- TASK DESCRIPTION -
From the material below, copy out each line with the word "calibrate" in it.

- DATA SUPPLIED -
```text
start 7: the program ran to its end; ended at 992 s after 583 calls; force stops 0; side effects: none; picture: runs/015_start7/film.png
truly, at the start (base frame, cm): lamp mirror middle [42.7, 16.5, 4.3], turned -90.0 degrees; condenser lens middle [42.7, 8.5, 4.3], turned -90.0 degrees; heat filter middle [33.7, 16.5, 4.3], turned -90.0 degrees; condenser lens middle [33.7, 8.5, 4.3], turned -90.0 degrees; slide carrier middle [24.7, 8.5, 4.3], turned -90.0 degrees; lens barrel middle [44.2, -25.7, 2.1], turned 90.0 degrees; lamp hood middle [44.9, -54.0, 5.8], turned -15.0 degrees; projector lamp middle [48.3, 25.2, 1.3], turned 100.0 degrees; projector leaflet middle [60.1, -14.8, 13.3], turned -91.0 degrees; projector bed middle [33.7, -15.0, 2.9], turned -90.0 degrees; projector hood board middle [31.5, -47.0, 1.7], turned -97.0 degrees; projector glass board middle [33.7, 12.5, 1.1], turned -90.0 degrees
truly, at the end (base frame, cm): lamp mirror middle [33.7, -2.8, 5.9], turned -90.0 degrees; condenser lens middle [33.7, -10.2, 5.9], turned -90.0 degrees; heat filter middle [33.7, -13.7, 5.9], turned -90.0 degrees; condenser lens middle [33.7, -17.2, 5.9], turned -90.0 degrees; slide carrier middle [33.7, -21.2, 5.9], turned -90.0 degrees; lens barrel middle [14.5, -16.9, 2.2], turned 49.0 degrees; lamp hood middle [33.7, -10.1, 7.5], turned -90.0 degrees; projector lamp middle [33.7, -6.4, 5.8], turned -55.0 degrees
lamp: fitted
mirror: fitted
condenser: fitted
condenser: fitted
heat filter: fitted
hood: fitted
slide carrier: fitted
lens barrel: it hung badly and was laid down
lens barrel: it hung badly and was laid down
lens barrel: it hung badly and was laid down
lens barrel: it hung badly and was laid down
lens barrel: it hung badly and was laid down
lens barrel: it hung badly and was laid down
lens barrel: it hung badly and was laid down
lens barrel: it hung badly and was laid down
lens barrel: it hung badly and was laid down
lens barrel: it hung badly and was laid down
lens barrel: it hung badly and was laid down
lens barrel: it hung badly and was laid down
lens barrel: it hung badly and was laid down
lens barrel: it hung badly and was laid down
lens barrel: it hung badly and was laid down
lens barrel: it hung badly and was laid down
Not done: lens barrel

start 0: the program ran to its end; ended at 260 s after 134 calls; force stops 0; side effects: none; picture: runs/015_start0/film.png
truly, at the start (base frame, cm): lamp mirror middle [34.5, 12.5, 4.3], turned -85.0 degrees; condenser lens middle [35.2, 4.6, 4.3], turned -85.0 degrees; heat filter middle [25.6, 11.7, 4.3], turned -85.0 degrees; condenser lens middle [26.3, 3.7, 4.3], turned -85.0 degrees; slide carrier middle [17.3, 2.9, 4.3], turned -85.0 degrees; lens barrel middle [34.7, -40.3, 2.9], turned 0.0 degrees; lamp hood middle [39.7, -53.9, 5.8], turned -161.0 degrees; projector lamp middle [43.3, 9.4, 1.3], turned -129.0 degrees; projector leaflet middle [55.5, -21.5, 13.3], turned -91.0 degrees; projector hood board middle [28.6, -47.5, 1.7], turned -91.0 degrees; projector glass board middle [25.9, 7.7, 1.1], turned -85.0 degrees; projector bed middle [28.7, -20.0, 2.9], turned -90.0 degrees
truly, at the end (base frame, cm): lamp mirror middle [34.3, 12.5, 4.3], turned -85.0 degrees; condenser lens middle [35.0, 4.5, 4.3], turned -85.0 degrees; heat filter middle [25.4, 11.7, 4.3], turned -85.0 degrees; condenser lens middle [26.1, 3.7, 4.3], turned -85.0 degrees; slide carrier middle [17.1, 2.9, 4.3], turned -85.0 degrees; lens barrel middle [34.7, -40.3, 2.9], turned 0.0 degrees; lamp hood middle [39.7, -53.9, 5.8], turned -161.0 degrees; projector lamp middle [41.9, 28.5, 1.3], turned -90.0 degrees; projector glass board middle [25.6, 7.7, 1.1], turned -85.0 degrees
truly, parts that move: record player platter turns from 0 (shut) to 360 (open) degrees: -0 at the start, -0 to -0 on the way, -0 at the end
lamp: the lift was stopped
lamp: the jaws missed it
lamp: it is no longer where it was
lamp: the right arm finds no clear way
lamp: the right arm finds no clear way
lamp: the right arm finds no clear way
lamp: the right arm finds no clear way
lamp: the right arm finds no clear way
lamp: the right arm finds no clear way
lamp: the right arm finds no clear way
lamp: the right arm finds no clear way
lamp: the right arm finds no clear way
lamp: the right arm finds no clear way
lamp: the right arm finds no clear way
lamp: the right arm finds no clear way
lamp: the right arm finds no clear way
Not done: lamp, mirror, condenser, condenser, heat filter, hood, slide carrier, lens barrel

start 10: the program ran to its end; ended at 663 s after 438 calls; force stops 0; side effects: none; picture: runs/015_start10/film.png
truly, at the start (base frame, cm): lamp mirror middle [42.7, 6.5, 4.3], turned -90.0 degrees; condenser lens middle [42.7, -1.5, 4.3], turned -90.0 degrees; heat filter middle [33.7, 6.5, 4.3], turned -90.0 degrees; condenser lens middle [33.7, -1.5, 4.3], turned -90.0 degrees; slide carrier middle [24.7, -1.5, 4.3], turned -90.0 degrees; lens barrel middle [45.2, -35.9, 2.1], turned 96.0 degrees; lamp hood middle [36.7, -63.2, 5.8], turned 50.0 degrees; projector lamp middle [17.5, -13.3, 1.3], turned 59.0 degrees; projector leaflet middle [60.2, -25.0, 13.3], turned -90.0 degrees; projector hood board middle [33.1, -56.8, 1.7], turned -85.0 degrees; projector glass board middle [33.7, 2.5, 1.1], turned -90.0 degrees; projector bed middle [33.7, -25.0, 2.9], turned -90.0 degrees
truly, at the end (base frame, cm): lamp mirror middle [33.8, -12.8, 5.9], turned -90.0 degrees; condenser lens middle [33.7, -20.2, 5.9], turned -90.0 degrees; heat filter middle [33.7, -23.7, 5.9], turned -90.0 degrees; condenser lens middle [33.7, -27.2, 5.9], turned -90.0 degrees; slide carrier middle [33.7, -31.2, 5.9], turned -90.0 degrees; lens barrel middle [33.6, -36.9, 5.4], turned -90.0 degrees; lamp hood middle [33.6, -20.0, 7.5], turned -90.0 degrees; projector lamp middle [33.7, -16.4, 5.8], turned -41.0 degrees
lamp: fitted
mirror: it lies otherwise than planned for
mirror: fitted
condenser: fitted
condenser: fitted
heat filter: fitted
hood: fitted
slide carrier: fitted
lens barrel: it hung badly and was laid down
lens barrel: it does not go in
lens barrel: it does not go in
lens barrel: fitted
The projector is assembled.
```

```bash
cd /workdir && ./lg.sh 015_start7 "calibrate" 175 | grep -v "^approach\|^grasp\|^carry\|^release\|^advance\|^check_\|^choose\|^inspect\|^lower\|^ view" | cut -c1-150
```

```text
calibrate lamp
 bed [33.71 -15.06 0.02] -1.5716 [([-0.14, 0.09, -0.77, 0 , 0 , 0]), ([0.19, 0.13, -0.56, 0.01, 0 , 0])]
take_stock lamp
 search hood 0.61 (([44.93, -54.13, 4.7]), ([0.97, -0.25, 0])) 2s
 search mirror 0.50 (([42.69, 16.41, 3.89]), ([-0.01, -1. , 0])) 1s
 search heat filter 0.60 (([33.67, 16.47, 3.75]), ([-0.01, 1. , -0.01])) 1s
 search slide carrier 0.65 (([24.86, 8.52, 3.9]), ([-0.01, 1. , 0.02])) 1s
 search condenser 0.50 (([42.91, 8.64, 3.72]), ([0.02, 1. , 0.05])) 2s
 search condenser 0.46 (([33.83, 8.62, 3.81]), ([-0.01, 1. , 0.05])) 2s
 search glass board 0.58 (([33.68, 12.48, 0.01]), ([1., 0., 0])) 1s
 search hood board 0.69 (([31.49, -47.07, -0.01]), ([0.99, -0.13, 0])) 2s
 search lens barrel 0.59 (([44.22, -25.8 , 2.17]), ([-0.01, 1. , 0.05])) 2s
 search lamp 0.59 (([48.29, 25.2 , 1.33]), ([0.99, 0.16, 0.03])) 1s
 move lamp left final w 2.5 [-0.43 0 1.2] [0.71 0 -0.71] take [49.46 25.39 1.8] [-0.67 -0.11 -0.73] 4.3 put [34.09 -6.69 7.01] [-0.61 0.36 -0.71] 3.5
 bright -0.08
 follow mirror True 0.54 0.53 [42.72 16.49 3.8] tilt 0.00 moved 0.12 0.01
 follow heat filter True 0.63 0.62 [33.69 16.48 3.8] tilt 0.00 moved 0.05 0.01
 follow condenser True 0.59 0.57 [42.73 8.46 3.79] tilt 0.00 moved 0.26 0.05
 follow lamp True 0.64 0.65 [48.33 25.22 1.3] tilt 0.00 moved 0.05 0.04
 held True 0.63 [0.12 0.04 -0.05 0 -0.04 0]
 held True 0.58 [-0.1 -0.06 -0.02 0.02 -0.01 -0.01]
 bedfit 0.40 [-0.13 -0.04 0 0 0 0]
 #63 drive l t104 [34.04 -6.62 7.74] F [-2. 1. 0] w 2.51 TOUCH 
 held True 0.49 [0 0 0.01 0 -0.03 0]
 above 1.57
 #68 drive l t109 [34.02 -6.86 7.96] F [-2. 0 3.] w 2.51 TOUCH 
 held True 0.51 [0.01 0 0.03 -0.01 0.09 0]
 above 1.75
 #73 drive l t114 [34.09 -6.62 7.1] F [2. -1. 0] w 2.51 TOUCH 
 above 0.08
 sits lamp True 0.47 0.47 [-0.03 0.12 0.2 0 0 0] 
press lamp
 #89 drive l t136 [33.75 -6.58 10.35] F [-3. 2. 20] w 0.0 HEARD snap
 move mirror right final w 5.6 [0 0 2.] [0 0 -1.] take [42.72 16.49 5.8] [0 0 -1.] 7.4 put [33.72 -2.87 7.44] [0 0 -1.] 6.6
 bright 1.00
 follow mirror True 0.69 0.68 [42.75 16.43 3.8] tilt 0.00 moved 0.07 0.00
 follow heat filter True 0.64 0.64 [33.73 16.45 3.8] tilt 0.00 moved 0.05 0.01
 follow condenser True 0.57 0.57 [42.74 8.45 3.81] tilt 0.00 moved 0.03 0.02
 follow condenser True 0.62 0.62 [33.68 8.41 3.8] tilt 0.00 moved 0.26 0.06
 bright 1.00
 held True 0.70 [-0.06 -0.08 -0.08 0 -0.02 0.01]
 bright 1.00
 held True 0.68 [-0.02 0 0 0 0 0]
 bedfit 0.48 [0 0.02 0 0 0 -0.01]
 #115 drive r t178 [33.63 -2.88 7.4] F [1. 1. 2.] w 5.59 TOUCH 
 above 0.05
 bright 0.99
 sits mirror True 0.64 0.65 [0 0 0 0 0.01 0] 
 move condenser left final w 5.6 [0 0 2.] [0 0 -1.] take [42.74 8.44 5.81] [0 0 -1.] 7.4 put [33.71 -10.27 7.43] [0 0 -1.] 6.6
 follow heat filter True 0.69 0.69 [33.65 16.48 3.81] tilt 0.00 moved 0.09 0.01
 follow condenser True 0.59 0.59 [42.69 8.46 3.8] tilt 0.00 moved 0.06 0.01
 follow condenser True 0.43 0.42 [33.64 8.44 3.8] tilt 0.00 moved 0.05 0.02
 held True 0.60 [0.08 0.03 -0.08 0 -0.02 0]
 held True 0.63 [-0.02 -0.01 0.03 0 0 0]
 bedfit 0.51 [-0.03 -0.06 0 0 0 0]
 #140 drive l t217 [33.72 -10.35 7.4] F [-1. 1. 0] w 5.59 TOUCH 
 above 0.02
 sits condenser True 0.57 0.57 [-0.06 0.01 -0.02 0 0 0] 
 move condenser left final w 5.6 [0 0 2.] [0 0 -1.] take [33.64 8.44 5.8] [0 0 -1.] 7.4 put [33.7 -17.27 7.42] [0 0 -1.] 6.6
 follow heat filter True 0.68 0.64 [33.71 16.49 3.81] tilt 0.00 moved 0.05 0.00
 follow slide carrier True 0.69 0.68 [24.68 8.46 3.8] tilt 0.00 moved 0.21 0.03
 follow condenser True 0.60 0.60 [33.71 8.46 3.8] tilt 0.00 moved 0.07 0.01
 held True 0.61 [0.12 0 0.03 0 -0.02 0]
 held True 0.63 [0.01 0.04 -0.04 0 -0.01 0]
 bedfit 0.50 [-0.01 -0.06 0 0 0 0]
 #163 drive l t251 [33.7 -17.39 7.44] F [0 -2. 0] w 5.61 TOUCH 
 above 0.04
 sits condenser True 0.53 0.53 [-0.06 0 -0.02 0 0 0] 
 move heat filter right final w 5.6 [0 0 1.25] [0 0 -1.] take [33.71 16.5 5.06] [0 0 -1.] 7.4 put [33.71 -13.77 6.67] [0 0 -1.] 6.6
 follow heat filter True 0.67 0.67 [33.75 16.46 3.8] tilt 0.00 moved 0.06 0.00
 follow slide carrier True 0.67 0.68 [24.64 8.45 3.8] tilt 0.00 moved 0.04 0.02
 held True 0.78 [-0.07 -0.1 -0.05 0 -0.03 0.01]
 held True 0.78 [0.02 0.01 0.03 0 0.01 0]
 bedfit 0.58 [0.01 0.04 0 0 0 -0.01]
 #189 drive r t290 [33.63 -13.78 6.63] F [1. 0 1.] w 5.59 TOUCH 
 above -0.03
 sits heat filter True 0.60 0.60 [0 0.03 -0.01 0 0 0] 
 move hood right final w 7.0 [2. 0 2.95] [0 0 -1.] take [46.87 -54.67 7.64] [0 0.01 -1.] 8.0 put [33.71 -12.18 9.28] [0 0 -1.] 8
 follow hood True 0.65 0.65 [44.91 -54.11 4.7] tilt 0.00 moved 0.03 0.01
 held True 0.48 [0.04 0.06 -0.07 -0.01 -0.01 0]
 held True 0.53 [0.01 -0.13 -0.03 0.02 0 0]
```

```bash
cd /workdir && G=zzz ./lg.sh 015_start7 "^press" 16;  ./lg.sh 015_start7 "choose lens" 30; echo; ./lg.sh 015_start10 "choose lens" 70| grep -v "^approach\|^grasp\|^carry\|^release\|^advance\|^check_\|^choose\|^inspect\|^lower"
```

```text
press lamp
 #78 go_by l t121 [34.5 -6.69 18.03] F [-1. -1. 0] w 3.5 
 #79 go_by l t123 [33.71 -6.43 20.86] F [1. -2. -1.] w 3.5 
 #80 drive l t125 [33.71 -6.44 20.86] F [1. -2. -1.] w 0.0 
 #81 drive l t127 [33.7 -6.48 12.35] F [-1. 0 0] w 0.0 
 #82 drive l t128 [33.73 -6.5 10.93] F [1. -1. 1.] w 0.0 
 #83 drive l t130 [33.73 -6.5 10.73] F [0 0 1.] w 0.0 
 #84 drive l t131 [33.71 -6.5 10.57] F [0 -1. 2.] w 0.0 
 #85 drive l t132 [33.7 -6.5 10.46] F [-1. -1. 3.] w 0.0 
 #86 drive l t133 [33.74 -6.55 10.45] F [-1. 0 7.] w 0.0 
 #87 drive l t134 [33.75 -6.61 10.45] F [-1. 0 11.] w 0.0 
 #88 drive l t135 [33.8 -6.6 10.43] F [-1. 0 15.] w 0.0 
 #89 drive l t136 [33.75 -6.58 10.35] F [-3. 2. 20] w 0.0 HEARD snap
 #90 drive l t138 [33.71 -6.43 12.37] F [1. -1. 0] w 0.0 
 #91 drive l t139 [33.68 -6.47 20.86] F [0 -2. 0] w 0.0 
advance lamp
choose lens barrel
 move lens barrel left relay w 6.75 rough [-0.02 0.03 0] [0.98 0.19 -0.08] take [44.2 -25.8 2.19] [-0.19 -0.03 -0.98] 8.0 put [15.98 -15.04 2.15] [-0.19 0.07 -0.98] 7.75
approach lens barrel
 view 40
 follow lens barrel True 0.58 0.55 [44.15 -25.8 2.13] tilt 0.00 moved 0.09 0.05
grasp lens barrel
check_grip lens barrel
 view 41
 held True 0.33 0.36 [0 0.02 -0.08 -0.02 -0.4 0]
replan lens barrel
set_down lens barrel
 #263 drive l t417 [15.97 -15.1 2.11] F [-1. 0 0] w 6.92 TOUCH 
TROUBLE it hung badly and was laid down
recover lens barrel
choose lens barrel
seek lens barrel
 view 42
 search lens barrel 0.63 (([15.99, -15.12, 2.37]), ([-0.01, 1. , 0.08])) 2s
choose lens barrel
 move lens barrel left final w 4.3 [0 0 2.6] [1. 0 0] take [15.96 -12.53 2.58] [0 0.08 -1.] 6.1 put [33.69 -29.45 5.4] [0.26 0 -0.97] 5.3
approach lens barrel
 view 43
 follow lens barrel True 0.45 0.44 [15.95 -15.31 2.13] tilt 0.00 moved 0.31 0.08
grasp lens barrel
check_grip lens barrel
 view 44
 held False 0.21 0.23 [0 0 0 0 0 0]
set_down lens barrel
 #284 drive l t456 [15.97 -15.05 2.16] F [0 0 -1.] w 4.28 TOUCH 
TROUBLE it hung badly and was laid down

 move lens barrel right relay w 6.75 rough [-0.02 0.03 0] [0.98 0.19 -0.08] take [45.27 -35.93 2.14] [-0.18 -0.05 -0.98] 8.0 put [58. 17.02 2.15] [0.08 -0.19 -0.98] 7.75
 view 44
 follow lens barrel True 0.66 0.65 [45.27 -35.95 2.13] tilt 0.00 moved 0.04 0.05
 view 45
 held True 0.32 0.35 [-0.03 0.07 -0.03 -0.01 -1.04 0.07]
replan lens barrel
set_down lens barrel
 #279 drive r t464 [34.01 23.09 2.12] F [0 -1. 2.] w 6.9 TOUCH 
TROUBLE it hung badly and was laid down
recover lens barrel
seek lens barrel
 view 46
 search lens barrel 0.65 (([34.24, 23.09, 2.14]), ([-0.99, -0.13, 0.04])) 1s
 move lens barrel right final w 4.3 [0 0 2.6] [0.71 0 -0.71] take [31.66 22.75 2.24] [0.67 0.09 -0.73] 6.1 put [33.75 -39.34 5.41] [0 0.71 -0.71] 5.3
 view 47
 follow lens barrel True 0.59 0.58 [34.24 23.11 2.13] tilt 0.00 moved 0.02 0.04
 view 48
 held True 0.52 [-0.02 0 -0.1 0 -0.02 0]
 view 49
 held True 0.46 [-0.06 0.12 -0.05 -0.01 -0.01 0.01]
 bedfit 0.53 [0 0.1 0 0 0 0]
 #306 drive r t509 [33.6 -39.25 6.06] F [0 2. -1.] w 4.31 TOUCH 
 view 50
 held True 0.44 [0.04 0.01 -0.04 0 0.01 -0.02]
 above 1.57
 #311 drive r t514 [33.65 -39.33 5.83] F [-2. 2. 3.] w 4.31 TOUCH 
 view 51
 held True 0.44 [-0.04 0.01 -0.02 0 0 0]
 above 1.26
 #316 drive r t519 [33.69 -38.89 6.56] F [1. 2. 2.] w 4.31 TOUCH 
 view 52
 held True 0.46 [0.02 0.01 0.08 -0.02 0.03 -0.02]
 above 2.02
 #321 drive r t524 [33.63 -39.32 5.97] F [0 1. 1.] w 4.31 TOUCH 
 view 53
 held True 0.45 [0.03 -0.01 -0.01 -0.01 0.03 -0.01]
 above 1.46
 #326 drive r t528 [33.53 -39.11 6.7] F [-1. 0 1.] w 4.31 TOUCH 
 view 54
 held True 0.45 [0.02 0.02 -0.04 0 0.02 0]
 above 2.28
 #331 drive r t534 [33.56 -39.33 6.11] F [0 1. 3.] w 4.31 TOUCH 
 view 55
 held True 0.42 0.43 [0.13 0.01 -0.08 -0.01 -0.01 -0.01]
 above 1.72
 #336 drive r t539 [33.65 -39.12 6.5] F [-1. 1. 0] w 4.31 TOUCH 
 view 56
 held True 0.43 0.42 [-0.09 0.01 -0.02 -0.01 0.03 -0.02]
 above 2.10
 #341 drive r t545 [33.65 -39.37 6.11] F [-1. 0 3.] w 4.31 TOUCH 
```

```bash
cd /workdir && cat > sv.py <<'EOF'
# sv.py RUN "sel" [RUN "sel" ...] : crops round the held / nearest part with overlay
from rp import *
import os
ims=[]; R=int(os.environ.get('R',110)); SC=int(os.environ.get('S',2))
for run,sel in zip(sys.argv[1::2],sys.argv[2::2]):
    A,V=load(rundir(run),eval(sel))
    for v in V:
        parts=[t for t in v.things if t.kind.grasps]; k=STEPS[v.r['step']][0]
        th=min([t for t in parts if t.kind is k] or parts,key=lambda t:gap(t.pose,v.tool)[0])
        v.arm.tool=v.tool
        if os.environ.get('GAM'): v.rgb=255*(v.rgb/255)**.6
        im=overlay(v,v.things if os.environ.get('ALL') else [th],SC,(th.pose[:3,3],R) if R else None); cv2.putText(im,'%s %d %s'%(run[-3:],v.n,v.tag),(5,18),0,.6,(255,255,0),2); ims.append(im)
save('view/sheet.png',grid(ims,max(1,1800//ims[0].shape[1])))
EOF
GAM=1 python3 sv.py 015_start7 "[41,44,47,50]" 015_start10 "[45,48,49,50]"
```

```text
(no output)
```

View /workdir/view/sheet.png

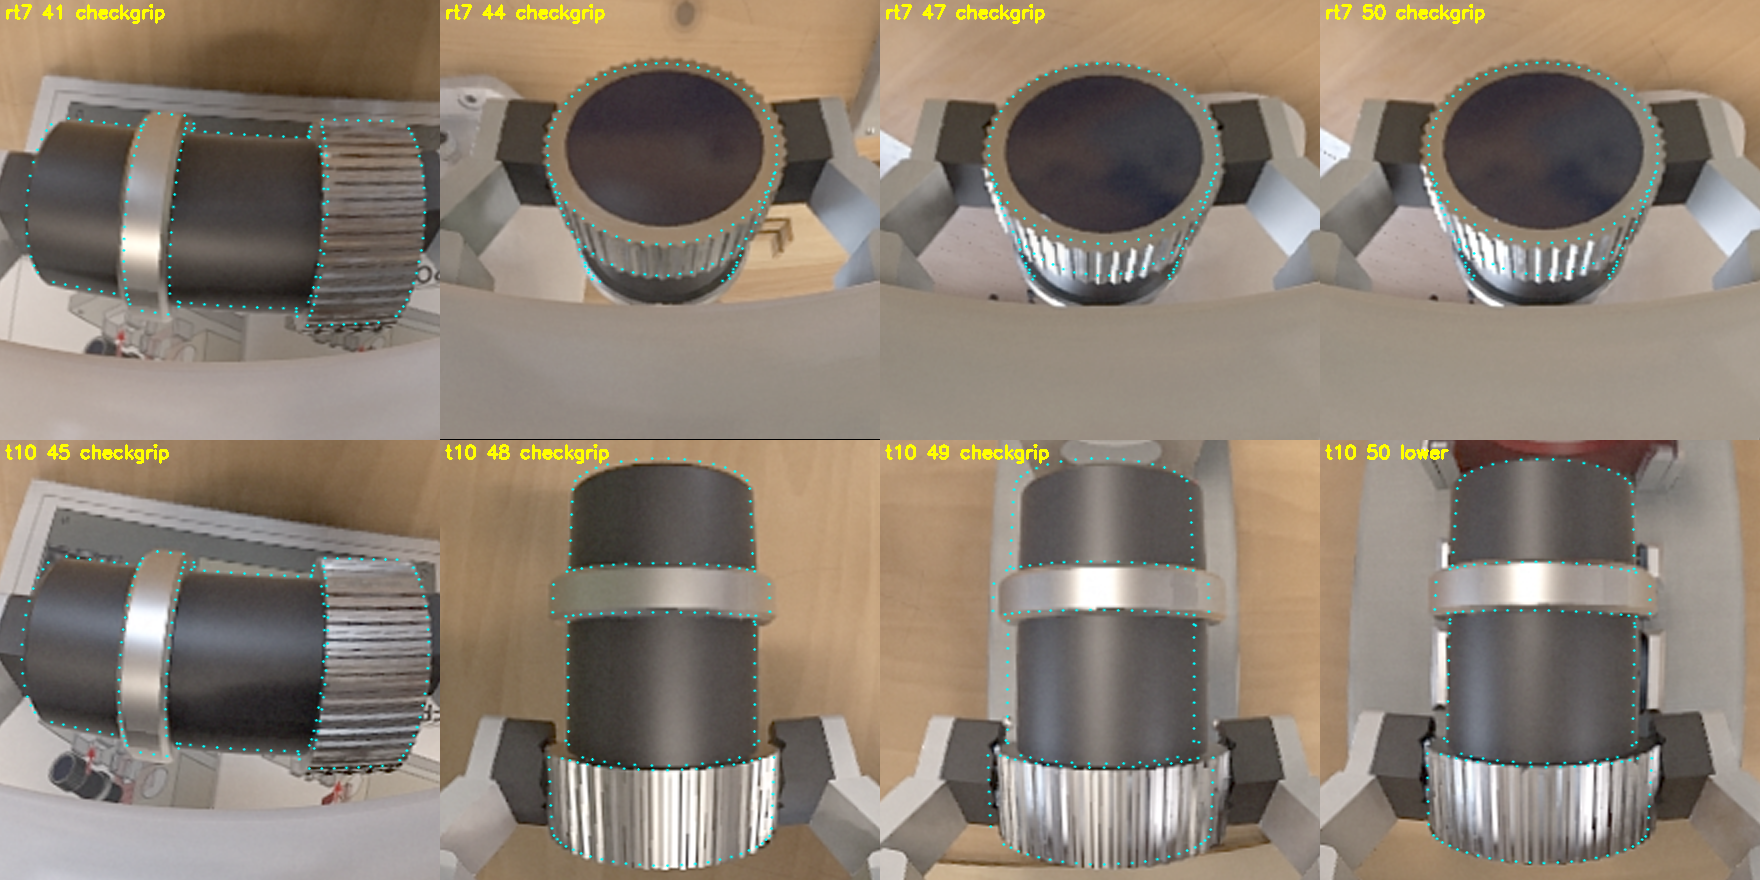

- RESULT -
cd /workdir && ./lg.sh 015_start7 "calibrate" 175 | grep -v "^approach\|^grasp\|^carry\|^release\|^advance\|^check_\|^choose\|^inspect\|^lower\|^ view" | cut -c1-150
calibrate lamp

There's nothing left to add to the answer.